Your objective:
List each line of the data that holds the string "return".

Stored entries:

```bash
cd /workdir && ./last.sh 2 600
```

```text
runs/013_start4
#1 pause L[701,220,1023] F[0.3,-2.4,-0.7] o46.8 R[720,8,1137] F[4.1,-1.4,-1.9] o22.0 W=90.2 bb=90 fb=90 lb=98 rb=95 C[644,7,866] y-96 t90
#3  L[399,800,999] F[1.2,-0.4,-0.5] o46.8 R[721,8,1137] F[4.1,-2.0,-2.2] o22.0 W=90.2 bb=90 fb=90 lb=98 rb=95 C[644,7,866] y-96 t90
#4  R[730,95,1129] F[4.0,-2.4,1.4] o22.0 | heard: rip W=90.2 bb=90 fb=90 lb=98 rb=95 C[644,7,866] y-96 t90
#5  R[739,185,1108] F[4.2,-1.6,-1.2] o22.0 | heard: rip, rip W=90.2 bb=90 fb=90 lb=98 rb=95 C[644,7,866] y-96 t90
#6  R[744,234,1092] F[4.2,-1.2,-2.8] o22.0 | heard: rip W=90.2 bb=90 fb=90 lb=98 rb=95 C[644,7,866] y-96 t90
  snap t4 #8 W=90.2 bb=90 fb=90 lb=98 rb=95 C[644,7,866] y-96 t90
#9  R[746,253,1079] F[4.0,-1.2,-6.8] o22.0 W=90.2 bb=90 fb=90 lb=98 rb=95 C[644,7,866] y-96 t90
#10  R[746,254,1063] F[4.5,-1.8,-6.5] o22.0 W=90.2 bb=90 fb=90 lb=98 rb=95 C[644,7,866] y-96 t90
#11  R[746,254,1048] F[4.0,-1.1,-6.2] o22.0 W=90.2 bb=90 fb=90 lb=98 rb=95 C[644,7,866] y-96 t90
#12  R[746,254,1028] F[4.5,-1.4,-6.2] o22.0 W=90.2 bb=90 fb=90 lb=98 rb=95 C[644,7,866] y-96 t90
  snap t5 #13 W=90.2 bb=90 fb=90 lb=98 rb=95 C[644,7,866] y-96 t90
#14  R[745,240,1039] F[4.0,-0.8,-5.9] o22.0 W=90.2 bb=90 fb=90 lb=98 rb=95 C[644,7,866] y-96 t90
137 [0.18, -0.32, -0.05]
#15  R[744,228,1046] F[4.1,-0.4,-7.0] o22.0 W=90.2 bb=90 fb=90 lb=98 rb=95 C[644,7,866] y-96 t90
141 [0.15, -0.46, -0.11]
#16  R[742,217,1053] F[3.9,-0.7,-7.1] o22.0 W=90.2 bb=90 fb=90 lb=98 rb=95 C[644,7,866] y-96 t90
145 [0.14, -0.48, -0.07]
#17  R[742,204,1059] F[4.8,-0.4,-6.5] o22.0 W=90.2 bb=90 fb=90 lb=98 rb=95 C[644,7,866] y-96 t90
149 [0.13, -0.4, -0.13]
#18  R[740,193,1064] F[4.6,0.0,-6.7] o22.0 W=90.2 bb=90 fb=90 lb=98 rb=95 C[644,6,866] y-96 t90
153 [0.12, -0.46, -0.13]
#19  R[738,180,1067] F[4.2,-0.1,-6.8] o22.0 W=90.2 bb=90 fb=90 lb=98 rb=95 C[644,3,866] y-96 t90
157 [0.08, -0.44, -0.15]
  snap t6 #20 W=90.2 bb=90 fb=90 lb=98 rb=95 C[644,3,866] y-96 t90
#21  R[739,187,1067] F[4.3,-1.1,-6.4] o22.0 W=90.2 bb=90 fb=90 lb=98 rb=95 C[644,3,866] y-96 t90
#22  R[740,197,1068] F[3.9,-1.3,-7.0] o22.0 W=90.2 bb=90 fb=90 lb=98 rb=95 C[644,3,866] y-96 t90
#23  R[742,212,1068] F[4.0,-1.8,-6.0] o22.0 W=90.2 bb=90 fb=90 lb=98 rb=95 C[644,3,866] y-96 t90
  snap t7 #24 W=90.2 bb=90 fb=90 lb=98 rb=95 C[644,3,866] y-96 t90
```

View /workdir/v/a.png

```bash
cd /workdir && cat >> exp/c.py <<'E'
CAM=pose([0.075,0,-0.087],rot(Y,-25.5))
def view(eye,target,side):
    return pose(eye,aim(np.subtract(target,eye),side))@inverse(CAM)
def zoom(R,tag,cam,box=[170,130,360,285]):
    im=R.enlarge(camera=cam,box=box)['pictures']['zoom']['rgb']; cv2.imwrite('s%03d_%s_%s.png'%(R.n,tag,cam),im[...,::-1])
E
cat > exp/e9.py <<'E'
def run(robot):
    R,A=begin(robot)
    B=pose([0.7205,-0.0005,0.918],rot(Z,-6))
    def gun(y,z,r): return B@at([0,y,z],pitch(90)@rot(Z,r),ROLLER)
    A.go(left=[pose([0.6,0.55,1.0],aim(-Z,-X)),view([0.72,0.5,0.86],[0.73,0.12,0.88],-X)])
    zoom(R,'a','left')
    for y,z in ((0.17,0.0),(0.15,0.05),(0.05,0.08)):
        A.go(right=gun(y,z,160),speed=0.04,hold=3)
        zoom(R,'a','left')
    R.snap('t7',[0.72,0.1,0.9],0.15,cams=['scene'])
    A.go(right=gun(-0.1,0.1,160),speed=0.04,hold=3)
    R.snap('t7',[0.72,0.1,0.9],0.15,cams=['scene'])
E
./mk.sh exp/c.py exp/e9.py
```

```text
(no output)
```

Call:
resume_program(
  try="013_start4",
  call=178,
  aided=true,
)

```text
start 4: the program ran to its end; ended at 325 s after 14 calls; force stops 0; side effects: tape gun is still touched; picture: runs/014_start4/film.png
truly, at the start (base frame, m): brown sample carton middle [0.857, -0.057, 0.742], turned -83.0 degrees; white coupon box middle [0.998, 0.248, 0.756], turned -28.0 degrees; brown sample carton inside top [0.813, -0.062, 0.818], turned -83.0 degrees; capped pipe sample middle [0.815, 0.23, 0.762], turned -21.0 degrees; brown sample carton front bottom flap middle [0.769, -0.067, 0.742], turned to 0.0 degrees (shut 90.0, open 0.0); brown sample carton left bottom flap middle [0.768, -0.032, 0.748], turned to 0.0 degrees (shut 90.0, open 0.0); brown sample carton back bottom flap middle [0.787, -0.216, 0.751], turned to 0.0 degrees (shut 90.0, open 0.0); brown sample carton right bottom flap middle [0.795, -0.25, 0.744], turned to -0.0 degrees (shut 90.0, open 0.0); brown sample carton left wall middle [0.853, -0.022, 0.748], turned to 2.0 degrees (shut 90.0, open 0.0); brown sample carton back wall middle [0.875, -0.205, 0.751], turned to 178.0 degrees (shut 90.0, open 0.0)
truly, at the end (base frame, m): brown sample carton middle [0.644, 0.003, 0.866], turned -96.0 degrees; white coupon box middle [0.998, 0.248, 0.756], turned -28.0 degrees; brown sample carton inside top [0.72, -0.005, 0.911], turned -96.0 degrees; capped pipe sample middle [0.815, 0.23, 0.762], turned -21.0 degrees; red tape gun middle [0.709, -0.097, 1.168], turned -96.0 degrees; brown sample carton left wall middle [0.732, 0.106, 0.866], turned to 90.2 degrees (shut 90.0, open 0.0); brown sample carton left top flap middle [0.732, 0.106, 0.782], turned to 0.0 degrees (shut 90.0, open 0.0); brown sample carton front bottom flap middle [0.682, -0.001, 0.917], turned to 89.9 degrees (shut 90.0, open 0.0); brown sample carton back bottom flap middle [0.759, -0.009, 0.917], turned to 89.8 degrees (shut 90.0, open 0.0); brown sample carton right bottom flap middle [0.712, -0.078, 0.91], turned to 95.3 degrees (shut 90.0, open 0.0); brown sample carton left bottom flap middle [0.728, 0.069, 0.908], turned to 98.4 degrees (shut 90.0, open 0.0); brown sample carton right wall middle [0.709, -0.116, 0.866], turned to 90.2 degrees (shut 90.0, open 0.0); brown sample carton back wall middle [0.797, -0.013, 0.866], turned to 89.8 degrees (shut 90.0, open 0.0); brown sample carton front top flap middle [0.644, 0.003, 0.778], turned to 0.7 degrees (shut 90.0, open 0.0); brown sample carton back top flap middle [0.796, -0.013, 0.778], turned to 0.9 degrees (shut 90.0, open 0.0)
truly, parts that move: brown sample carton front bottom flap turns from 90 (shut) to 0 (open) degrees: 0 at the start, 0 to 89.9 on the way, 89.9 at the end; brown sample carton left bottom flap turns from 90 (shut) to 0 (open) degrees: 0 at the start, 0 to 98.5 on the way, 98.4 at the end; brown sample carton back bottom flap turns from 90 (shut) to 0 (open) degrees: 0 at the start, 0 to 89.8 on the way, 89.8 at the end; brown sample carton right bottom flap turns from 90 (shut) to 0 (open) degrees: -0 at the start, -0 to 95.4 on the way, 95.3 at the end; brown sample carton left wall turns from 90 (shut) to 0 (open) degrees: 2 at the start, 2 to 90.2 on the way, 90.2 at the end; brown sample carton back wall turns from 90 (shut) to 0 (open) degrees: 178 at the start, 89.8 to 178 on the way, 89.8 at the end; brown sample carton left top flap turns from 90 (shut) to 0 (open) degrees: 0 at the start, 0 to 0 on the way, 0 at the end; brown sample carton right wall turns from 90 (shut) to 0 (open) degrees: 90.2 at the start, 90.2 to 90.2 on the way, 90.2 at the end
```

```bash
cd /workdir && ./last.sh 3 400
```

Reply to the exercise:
    return pose(eye,aim(np.subtract(target,eye),side))@inverse(CAM)
    def gun(y,z,r): return B@at([0,y,z],pitch(90)@rot(Z,r),ROLLER)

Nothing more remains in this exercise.